Career Growth

This high school dropout now makes six figures at OpenAI—and he shares the strategy Gen Z can use to get hired in Silicon Valley, too


Gabriel Petersson's early years mirrored those of countless Gen Z kids: trading Pokémon cards, crafting elaborate Minecraft worlds, and treating thoughts of college or careers as distant, abstract concerns.


But something shifted during his teenage years in a quiet Swedish town of roughly 5,000 residents. Petersson grew less fascinated by simply playing games and more captivated by the mechanics behind them. That curiosity rapidly evolved into a deep dive into startups, software development, and artificial intelligence, which he recognized as the defining technological wave of his generation.


Instead of walking the well-trodden path—graduate high school, earn a computer science degree, climb the corporate ladder—Petersson chose a different route. At 17, during his senior year, he dropped out of high school to co-found Depict.ai, an e-commerce data startup, with classmates who would later join companies like Lovable and LEGO.


Five years later, that gamble has yielded remarkable returns. Now 22, Petersson earns a six-figure salary as a researcher at OpenAI, the organization behind ChatGPT (most recently contributing to the Sora project before its wind-down). More than that, he's emerged as an unconventional advocate for a straightforward principle: the credential gap isn't permanent—if you're willing to demonstrate your abilities through tangible work.


 The Playbook: Show, Don't Just Tell


Securing a role at one of Silicon Valley's most elite companies without a degree—let alone a high school diploma—demands a nontraditional approach. For Petersson, success meant proving competence before anyone even requested a résumé.


After his stint at Depict, he joined Y Combinator-backed AI startup Dataland and moved to New York in 2021. By many metrics, he was thriving. But a visit to San Francisco changed everything.


"I still remember the first week," Petersson recalled. "I just couldn't sleep… You could go anywhere, and people would discuss programming, startups, all these things I love talking about. I was completely mind-blown."


That experience reshaped his ambitions. Yet the obstacle remained: how could a high school dropout compete against candidates from Ivy League schools and top-tier engineering programs? His solution was to stop competing on credentials altogether—and start competing on proof.


Rather than relying on standard application portals, Petersson crafted a direct outreach strategy built on three pillars:

1. A concise, authentic introduction

2. Genuine enthusiasm for the company's mission

3. A custom-built project created specifically for them


"You can say something like, 'I was so excited about your company that I built a side project—a functional website showcasing what you do,'" he explained. "That way, I demonstrate capability directly, without having to compete on the same terms as everyone else."

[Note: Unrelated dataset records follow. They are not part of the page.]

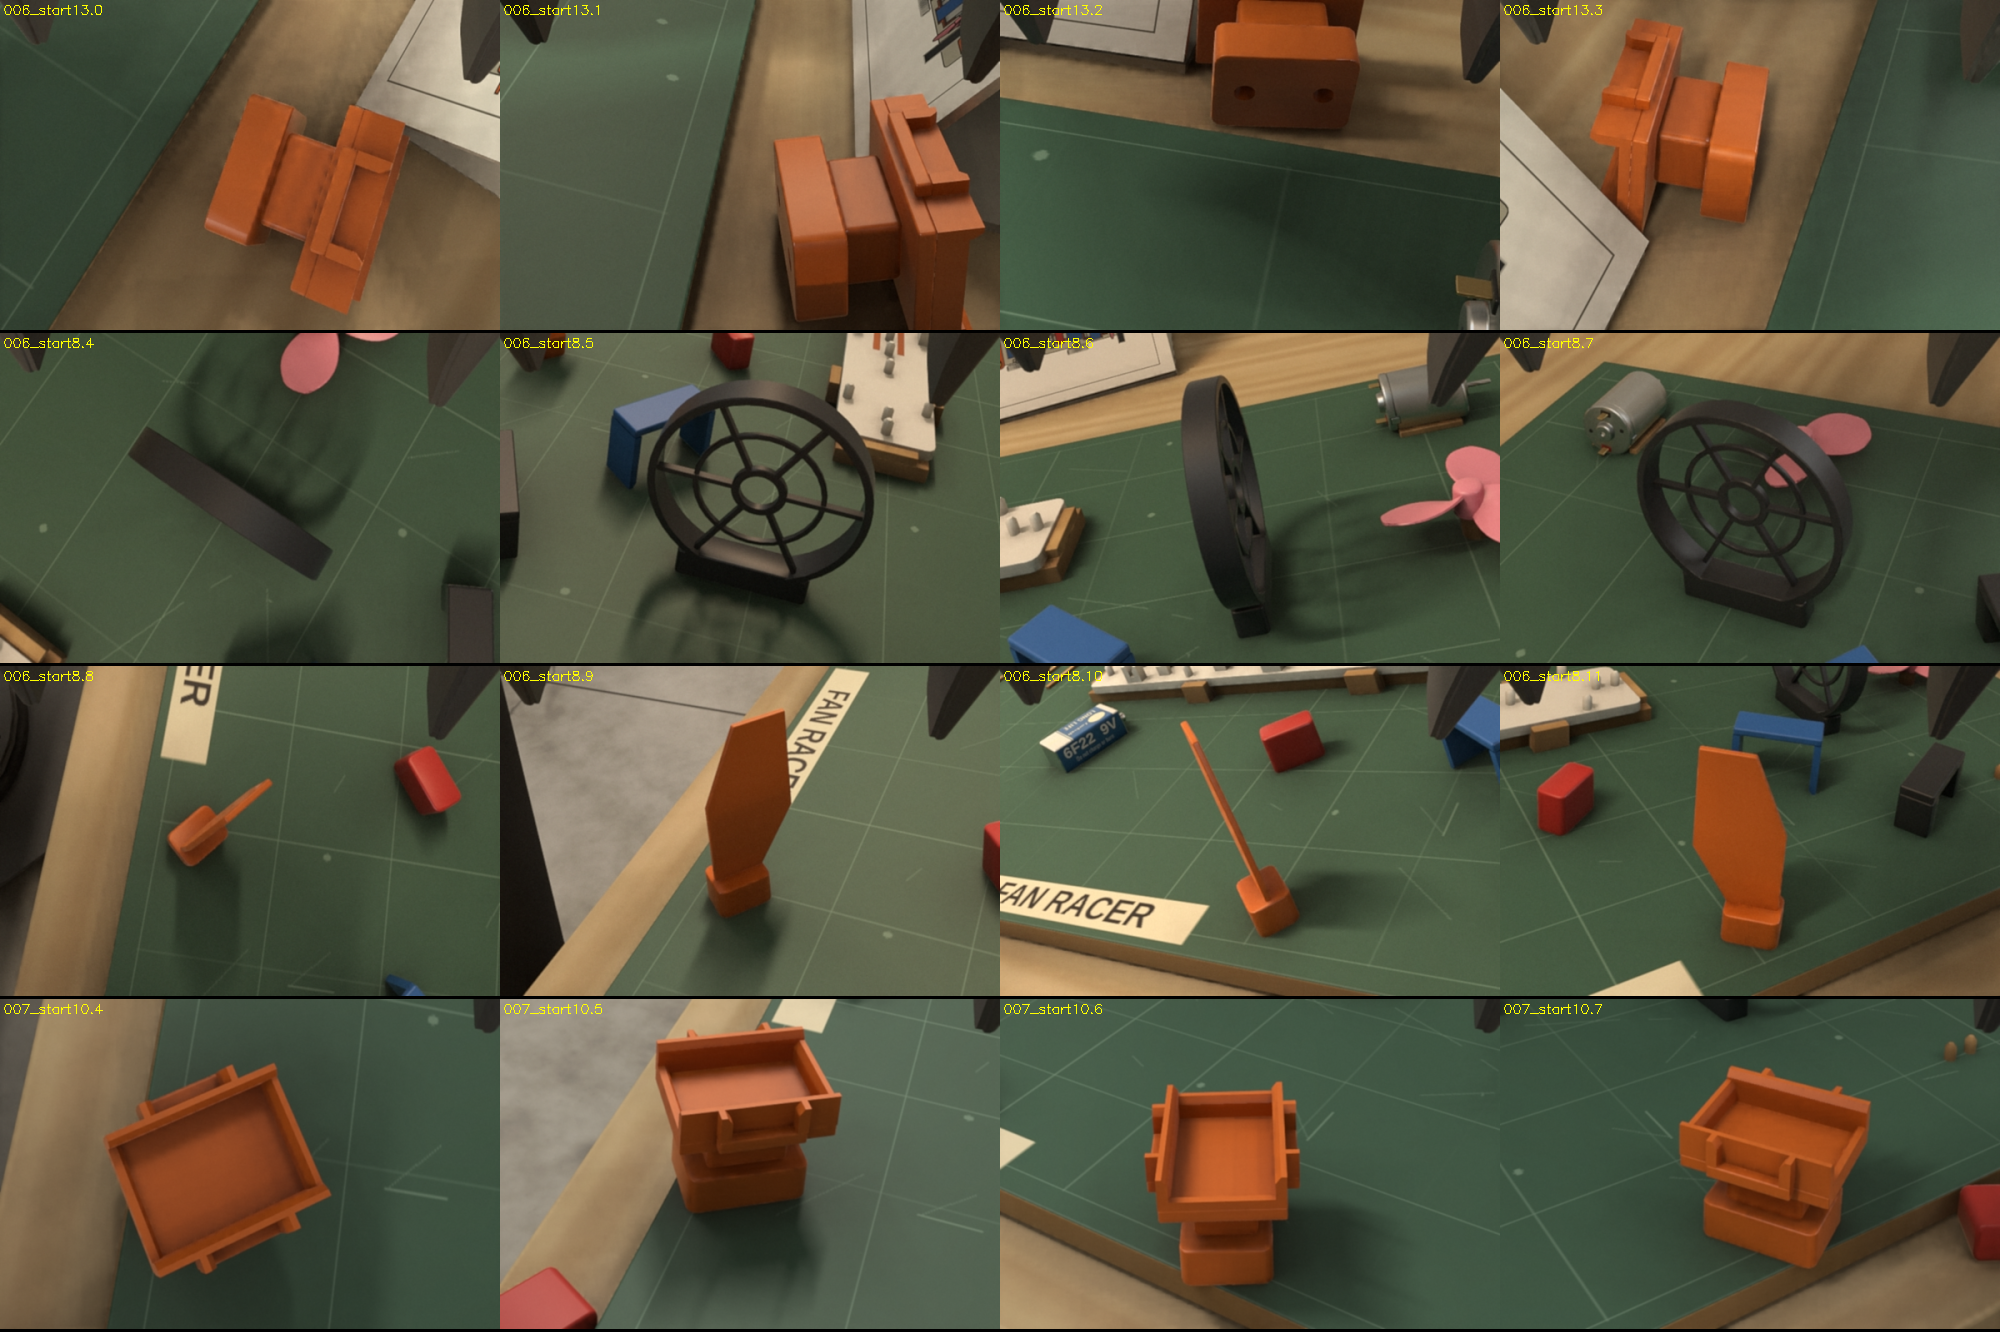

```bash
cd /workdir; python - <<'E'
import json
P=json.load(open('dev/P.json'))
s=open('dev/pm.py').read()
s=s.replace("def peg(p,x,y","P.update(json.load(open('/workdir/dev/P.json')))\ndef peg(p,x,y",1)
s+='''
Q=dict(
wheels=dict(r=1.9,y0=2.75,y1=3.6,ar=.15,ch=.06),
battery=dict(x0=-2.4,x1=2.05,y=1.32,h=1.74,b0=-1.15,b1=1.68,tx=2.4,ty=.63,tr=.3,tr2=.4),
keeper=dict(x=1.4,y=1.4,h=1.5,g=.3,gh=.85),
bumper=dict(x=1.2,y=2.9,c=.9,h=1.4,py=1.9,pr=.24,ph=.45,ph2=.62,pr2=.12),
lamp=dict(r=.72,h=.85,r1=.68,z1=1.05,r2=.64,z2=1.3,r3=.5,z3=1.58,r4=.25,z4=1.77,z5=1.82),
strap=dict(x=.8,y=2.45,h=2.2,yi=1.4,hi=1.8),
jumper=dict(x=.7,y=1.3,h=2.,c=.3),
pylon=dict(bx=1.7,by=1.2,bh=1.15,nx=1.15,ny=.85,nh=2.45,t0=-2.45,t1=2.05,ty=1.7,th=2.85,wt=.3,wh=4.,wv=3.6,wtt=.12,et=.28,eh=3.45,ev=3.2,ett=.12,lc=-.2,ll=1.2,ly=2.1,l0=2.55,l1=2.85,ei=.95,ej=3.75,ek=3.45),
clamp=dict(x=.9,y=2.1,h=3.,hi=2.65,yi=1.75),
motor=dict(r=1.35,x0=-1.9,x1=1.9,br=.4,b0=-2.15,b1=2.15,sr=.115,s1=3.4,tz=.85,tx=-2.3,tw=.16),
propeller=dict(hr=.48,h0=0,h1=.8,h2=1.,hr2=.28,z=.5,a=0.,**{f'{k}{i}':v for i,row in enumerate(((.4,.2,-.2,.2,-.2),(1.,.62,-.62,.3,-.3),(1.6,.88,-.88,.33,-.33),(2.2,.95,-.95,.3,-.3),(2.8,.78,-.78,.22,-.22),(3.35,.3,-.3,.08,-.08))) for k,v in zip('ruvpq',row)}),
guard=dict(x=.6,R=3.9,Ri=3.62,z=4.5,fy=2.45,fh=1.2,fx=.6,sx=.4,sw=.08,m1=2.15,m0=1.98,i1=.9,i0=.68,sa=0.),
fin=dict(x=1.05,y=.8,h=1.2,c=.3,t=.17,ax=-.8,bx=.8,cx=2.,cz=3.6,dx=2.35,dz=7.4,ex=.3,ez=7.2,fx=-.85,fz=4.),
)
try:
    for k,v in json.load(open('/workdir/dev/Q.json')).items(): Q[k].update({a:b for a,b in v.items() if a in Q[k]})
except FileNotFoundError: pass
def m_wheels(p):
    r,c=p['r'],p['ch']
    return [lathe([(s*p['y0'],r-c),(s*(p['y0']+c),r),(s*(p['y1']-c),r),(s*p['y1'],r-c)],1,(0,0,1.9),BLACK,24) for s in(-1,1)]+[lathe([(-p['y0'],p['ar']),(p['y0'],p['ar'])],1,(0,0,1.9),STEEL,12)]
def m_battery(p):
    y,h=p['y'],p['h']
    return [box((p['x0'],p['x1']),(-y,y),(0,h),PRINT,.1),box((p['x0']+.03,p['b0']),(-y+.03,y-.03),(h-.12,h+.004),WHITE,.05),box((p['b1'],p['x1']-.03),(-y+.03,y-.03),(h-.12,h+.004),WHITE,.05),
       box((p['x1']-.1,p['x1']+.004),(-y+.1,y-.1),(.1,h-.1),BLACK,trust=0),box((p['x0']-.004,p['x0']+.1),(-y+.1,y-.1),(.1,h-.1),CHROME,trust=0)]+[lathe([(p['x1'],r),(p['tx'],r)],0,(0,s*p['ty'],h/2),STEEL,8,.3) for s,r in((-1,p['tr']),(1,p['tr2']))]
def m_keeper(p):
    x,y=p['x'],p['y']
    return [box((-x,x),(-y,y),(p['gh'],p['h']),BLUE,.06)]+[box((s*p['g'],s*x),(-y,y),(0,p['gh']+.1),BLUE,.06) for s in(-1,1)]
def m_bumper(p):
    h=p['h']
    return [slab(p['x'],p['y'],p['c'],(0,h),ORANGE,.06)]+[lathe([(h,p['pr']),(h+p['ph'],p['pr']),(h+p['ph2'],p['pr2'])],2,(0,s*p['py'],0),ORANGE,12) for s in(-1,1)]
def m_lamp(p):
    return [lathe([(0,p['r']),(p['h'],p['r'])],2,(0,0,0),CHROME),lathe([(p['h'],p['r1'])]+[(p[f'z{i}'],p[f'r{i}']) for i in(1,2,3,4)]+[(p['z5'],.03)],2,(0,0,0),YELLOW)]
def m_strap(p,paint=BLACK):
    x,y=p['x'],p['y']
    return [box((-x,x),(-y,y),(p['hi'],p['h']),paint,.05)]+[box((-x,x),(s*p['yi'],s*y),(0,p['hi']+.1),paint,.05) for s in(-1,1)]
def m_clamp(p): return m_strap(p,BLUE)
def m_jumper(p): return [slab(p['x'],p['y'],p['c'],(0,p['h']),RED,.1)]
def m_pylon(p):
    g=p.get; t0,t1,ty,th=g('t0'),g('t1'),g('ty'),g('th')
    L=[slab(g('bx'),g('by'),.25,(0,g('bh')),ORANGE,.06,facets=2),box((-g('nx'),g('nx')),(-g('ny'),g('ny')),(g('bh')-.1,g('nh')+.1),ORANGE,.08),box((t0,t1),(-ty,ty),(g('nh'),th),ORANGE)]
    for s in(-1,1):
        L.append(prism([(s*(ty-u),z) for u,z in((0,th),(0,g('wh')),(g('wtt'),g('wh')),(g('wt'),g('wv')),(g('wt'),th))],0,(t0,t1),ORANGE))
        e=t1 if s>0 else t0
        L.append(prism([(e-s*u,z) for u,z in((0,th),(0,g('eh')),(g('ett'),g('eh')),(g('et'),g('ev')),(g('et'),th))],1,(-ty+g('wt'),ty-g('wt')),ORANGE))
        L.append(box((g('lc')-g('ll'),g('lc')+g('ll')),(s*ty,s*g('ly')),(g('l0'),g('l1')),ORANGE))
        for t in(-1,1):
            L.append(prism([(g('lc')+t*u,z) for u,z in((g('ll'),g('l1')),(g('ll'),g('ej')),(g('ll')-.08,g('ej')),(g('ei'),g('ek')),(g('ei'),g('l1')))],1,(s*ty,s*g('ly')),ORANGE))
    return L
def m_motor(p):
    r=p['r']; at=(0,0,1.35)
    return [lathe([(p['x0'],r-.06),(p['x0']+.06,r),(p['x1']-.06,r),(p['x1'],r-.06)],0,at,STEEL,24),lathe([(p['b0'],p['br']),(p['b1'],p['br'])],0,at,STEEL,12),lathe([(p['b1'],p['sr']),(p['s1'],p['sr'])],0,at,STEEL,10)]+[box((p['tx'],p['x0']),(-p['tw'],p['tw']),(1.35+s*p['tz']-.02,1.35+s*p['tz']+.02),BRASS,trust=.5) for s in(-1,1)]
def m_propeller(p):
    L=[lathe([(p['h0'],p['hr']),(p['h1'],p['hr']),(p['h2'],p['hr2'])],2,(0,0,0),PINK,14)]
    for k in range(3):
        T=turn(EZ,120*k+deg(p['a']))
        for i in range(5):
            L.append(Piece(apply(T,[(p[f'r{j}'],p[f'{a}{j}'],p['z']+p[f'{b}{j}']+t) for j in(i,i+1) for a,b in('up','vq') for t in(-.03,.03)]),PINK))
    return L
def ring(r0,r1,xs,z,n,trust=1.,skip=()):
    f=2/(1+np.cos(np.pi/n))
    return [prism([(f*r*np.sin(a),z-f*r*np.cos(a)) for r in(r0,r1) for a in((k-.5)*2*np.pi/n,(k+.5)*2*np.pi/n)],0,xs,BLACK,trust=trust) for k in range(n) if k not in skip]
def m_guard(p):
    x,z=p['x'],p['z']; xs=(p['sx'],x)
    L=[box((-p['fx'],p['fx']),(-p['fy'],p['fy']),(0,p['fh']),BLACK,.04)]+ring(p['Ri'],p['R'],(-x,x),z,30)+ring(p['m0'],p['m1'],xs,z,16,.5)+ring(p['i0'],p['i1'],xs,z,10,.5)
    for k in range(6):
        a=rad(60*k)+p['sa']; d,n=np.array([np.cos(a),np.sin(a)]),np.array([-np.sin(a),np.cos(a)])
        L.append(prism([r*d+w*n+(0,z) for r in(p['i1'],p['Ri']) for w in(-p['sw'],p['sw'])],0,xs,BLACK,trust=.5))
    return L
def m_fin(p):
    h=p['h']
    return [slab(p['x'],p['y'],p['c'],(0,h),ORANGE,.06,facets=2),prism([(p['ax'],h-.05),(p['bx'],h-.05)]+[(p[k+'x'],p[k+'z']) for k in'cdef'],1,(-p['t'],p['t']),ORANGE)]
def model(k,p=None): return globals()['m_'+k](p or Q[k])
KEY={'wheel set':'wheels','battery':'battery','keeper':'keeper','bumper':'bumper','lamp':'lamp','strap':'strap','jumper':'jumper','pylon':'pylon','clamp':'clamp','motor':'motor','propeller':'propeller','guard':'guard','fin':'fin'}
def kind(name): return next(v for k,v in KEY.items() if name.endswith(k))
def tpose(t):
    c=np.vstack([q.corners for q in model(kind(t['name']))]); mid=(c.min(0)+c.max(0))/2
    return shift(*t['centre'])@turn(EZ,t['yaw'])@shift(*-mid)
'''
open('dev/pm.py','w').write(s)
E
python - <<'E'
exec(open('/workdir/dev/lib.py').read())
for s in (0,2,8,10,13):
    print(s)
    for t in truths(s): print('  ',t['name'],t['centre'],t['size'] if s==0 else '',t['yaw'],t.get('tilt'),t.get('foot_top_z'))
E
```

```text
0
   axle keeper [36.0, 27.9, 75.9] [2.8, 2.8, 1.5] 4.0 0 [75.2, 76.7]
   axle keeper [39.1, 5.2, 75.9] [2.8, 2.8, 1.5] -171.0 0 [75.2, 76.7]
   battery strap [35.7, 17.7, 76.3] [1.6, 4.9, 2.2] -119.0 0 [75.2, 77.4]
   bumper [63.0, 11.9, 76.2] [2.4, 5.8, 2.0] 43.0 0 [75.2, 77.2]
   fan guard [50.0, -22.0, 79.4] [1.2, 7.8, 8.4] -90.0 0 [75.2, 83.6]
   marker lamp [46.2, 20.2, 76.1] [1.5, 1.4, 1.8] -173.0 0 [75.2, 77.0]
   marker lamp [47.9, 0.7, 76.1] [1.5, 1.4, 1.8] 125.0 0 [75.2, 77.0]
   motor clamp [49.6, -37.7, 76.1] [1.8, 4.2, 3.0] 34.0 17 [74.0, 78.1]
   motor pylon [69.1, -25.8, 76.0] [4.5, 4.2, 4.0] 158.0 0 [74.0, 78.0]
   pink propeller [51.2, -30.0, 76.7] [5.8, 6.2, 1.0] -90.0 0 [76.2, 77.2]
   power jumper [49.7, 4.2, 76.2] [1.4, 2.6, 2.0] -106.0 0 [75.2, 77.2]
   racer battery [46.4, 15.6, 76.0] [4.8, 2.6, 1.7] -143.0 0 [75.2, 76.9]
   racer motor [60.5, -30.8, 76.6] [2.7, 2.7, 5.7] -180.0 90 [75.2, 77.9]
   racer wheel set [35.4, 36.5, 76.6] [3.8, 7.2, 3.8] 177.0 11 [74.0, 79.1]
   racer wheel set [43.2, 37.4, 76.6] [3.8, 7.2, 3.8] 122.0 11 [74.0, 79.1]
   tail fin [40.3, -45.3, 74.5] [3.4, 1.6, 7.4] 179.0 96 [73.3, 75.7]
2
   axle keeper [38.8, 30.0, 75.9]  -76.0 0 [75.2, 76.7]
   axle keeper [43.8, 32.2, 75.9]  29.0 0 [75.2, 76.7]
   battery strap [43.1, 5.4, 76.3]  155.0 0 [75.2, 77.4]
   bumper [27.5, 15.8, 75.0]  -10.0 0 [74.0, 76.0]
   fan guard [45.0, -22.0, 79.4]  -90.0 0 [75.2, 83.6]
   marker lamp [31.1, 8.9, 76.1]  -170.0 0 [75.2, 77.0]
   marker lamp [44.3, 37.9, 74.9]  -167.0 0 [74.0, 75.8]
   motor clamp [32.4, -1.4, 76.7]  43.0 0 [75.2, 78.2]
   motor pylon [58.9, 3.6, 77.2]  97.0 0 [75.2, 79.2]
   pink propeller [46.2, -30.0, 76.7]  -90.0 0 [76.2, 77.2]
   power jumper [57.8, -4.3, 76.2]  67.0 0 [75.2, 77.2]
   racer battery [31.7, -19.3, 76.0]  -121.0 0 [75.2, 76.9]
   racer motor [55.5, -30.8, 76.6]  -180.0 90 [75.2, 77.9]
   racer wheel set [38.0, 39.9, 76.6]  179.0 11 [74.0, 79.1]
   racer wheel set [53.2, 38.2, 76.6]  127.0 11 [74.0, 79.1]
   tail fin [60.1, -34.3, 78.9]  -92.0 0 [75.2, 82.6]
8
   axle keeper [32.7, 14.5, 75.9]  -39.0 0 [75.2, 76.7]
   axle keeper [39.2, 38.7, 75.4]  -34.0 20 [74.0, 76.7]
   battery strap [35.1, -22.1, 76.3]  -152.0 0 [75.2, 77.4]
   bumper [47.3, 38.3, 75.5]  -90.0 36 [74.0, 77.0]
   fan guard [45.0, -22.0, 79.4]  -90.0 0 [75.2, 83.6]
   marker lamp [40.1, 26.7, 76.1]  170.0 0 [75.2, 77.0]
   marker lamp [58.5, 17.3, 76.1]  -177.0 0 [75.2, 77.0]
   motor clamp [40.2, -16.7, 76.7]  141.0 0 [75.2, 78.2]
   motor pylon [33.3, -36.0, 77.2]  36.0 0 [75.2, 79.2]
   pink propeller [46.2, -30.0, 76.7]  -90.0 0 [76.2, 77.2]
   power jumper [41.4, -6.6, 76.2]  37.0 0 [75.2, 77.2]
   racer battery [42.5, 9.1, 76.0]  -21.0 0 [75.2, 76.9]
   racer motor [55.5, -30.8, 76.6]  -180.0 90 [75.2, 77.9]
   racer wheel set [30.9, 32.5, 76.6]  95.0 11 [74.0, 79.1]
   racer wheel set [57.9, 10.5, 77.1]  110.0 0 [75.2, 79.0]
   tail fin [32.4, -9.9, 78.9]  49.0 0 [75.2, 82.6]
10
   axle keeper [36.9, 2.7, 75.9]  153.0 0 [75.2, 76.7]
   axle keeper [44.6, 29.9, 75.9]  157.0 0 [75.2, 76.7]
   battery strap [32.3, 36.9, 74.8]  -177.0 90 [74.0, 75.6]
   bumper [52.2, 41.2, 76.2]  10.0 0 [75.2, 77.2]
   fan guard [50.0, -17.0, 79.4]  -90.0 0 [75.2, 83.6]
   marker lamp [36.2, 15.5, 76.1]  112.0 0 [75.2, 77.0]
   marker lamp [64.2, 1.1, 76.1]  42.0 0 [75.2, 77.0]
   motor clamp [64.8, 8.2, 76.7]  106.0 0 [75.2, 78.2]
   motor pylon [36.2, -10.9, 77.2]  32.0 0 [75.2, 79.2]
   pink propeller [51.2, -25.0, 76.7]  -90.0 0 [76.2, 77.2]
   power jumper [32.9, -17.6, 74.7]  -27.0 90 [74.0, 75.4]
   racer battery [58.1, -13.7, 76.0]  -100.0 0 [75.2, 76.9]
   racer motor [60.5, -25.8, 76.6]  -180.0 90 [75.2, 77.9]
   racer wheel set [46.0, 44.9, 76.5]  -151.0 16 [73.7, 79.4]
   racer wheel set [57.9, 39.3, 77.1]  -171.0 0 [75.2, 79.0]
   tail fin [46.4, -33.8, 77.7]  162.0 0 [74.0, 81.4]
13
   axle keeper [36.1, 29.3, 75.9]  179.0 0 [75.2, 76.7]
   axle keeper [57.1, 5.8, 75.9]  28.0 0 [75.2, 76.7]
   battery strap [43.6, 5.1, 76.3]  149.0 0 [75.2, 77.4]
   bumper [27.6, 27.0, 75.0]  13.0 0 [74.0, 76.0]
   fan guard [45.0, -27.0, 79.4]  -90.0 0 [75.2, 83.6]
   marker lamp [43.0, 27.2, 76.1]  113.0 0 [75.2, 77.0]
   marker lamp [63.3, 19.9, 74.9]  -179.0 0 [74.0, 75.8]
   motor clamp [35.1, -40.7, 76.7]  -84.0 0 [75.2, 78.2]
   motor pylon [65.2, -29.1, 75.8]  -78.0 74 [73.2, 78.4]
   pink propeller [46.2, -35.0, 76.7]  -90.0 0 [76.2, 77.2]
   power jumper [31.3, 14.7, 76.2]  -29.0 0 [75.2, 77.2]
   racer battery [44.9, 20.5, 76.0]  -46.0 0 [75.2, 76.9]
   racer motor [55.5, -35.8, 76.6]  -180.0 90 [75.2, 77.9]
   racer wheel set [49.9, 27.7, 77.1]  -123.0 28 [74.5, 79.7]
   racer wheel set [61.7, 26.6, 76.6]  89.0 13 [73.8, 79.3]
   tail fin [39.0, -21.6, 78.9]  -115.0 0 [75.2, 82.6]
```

This method helped him secure his role at Dataland—and he refined it further when targeting Midjourney, a prominent AI research lab. Despite continued rejections through traditional channels (including an early "no" from OpenAI), Petersson committed fully: he spent a full week working 16-hour days to build a bespoke website for Midjourney, then sent a video walkthrough of the code.


The effort worked. Midjourney hired him as a software engineer in 2023.


"When I create a video demo of a product I've built, I showcase my technical understanding, my communication skills, my professionalism," Petersson said. "They see that I'm reasonable, capable, and proactive. I check more boxes than any credential ever could."


 The Door Opens—Again


The Midjourney role became a catalyst. A mutual connection introduced him to OpenAI's research team—the same organization that had rejected him a year prior. This time, armed with a stronger portfolio and a refined approach, he succeeded. He joined OpenAI in December 2024.


For Petersson, the experience underscored a vital lesson: don't accept a "no" as final. Reapply when you've grown, learned, and have more to offer.


 A Message for Gen Z: Elite Careers Aren't Gatekept—They're Earned


Petersson views his trajectory not as an anomaly but as evidence that high-impact careers are accessible to those willing to demonstrate value through action. He now shares this perspective widely with young professionals navigating a hiring landscape increasingly fixated on formal credentials.


"Anyone can compete if you position yourself in the right scenarios and focus on the right things," he said.


He cautions against a common trap: staying in a role too long for the sake of stability. Having worked at nearly half a dozen companies before turning 23, Petersson believes early careers should prioritize learning velocity over tenure.


At a time when many young people fear AI will eliminate the very jobs they're pursuing, Petersson argues the opposite: opportunity abounds for those who embrace the technology as a tool, not a threat.


And perhaps most reassuringly, he notes that even the most respected voices in tech "don't have everything figured out." The field is still being written—and there's room for those willing to build their own path, one line of code, one project, one bold outreach at a time.